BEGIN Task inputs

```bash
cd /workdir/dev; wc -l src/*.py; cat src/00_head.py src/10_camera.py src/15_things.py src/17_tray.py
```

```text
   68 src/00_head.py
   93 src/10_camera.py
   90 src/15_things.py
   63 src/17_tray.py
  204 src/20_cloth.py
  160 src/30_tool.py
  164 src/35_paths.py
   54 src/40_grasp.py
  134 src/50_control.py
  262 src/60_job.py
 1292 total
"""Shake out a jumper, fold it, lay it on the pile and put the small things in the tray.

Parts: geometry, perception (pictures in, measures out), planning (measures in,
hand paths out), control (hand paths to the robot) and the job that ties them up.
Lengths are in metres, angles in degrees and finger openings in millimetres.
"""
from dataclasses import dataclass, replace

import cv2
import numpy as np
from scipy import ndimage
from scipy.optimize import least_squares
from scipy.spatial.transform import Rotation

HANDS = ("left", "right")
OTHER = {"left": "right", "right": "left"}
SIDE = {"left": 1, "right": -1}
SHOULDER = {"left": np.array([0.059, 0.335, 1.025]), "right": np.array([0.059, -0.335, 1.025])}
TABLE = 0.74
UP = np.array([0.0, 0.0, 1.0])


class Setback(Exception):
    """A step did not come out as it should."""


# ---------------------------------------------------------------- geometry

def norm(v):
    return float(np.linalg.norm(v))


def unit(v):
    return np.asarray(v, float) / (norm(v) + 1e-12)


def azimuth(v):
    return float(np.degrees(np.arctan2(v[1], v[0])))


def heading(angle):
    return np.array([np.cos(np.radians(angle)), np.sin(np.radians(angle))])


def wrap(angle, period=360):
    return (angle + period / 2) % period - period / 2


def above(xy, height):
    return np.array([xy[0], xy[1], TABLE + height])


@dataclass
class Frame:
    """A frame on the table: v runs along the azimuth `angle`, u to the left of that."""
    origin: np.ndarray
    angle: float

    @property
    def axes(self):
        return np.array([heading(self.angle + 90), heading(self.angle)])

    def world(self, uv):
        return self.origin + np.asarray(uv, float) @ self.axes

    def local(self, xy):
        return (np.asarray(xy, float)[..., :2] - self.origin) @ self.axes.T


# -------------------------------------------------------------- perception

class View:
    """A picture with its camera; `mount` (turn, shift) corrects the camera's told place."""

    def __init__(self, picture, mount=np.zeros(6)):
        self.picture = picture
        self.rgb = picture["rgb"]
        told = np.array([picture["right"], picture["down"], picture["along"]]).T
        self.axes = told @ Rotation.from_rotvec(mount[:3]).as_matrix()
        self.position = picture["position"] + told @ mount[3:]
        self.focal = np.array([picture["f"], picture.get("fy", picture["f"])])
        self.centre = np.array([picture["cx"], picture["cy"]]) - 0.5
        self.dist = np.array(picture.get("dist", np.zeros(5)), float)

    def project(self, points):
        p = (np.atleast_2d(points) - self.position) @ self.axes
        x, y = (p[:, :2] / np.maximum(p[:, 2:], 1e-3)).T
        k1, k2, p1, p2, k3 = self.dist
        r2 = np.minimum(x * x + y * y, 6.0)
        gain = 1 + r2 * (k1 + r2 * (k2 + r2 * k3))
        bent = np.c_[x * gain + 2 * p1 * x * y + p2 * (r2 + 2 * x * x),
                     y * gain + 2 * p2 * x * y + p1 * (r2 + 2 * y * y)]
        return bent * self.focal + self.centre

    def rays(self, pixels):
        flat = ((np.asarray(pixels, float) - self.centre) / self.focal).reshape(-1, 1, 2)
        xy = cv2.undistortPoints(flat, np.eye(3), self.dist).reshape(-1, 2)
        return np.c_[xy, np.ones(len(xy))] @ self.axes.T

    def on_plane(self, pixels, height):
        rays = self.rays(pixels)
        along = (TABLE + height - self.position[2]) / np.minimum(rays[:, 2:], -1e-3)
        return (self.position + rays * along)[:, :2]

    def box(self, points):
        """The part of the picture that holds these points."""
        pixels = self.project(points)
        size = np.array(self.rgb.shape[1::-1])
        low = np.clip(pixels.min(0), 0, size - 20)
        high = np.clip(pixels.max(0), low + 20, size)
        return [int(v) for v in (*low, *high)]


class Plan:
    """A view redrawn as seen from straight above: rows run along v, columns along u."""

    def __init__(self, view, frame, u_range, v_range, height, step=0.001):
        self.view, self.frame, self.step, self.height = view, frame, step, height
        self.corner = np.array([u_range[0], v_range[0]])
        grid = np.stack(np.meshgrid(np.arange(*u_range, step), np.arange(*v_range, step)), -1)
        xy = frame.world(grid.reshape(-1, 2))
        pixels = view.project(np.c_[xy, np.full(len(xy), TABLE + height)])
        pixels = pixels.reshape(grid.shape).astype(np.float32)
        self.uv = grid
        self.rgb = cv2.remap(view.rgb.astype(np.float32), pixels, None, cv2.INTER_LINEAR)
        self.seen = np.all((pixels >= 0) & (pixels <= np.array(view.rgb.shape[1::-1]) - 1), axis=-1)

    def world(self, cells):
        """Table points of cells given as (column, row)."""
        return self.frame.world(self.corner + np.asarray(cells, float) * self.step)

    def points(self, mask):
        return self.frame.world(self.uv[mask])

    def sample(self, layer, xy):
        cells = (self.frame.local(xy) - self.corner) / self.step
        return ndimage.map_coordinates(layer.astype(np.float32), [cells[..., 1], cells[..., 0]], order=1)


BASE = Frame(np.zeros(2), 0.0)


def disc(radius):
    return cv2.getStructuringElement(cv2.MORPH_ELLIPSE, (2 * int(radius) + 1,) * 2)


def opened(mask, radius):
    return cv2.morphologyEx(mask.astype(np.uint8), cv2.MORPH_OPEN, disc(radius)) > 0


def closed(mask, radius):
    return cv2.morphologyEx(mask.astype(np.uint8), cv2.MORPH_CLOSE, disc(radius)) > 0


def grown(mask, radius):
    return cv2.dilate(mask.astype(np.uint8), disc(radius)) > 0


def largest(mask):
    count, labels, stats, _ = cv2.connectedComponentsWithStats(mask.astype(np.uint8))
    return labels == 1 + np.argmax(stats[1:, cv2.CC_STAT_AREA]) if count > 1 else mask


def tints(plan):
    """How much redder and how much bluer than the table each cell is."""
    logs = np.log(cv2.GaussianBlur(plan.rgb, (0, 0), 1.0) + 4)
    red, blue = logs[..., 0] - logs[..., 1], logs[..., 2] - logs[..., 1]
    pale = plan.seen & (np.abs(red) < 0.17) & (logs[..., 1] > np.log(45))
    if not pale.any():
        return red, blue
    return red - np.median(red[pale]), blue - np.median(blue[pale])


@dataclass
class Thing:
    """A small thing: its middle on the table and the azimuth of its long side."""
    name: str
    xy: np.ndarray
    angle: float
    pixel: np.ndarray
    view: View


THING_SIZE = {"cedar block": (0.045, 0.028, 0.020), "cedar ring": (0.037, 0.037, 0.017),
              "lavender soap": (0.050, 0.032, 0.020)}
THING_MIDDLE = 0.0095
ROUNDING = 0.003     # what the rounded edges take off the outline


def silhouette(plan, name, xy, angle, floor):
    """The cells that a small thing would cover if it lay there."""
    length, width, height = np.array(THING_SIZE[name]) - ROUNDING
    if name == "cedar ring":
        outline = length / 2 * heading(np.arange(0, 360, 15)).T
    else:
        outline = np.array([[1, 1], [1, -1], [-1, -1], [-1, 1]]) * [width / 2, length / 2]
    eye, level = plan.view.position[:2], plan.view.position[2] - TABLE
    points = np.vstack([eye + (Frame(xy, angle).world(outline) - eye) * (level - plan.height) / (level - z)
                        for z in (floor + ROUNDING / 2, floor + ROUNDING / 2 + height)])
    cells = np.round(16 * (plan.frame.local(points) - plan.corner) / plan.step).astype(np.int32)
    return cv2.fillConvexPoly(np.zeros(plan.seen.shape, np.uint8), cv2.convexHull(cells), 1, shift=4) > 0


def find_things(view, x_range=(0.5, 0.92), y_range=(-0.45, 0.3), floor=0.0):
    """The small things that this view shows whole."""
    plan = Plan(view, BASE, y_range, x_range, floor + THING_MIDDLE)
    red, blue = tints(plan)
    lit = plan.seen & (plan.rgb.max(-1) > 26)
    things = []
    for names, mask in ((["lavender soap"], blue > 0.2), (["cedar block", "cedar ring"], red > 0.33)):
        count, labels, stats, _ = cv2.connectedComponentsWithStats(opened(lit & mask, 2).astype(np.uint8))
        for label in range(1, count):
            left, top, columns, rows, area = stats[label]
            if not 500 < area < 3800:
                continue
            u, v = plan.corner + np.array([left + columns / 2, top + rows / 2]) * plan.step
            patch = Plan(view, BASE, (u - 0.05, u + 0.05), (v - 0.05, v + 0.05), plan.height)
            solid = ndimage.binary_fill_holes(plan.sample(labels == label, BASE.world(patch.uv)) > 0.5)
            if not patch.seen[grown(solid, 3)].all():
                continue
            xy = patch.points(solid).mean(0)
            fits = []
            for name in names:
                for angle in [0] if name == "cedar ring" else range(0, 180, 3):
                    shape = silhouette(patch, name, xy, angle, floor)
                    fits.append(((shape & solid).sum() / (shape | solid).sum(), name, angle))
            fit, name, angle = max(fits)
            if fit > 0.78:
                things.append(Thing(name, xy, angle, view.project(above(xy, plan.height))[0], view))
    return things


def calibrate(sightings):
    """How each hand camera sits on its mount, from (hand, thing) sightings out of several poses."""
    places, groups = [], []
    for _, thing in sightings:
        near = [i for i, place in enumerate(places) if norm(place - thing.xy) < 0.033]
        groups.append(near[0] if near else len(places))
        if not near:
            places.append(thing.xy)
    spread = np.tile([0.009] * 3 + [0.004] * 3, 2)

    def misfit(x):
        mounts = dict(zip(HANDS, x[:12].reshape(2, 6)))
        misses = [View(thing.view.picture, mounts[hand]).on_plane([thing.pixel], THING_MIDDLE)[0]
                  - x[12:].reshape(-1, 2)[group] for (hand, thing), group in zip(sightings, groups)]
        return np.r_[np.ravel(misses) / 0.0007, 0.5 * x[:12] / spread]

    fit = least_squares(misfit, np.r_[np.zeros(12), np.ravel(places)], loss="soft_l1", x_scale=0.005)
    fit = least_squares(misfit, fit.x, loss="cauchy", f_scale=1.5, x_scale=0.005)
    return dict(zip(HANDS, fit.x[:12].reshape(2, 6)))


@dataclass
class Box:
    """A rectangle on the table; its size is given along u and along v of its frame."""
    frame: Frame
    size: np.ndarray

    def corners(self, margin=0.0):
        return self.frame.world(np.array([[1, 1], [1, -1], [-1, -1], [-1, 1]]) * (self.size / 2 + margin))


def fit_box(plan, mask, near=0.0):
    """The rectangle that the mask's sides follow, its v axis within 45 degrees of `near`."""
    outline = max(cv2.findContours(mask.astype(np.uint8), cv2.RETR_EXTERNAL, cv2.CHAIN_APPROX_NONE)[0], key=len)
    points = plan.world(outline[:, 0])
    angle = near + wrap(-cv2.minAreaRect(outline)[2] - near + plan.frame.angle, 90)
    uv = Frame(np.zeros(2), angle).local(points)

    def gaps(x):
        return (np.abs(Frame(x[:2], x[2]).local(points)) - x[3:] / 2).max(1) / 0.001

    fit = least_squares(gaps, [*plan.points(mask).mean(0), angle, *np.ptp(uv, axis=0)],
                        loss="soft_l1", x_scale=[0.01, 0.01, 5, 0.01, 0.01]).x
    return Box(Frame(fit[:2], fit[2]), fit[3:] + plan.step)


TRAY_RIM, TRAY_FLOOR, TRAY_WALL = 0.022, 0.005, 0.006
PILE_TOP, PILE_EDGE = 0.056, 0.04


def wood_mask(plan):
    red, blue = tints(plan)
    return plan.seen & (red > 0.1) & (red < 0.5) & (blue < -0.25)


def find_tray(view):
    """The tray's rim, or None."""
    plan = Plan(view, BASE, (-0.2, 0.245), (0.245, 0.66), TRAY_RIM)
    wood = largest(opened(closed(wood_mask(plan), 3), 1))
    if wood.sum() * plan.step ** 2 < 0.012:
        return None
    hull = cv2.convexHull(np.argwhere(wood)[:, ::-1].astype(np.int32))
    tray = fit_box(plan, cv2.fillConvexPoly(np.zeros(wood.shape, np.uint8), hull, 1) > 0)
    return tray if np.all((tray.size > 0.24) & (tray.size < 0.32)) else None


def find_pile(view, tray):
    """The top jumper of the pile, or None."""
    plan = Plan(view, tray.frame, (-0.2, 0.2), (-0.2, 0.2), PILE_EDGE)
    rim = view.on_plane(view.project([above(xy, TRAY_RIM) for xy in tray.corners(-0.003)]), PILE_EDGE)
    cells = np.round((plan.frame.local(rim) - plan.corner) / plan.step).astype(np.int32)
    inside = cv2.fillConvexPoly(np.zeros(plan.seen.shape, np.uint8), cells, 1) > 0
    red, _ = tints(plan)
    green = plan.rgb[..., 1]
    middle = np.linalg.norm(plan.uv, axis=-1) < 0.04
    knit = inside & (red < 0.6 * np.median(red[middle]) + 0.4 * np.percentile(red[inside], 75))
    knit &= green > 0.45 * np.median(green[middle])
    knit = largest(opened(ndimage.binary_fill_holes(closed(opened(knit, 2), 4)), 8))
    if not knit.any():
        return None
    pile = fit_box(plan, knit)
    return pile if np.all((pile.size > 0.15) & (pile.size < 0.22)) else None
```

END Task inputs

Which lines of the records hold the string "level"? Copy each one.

    eye, level = plan.view.position[:2], plan.view.position[2] - TABLE
    points = np.vstack([eye + (Frame(xy, angle).world(outline) - eye) * (level - plan.height) / (level - z)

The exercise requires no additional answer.